Let’s try a statistical approach.

Vance is the vice presidential candidate in one of the two major parties.

Between 1876 and 2016, fifty-eight people have been vice presidential candidates in one of the two major parties. Of these fifty-eight people, nine have later become president.

This would suggest that Vance has approximately a sixteen percent chance of becoming president.

Perhaps, but would you have said this about Palin, too?

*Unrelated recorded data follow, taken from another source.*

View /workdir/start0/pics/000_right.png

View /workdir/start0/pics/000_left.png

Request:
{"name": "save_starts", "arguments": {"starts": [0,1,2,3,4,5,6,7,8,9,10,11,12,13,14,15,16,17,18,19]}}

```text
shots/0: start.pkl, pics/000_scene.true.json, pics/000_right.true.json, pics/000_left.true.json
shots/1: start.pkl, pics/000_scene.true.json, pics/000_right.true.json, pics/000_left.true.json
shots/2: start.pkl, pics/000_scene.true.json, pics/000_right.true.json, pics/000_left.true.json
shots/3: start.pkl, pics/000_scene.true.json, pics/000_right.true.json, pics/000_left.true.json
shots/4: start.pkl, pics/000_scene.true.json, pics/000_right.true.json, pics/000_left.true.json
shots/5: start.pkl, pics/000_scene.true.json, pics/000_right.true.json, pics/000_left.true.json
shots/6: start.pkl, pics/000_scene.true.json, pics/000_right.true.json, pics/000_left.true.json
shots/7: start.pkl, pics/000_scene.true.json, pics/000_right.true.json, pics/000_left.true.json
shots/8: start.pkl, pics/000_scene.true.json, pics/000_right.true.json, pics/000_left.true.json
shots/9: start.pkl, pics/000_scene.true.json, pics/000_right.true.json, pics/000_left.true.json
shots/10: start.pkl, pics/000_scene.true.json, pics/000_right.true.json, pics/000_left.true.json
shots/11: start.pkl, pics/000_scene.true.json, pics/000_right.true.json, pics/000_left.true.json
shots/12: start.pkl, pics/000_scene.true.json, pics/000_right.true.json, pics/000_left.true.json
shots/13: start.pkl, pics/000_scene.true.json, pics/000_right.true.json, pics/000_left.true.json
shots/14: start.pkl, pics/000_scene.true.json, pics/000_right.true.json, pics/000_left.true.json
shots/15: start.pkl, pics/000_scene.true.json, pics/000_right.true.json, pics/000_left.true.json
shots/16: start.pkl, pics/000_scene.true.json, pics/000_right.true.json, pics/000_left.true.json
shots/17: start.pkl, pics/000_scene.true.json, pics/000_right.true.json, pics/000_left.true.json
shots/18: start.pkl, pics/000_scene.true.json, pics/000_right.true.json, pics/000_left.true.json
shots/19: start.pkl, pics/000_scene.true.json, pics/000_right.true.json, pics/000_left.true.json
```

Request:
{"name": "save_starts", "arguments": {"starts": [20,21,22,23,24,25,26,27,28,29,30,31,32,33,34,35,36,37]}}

Aside from the small sample size and actuarial changes in lifespan and medical treatment, there are a wide variety of external factors and biases that are being ignored to reach that conclusion based upon a single parameter.

Stranger

Everyone else is making guesses based on their gut feelings. I actually found some evidence to form a prediction with. And my post is the one you’re going to single out?

Well… yes, because it’s objective fact. She cannot have become LESS experienced.

I don’t think any of these guesses have a lot of credence, but the attempt to make a “statistical” prediction just based upon the incidence prior VP promotions or being subsequently elected while ignoring the confounding conditions carries an entire host of statistical fallacies. I wasn’t trying to pick on you specifically, but I deal with people trying to make these kinds of predictions via a simplified induction frequently in my professional capacity, and I feel compelled to point out that this kind of analysis is basically meaningless when it comes to estimating the likelihood of a particular outcome, and the sample may not even be representative of the larger hypothetical population of future possibilities.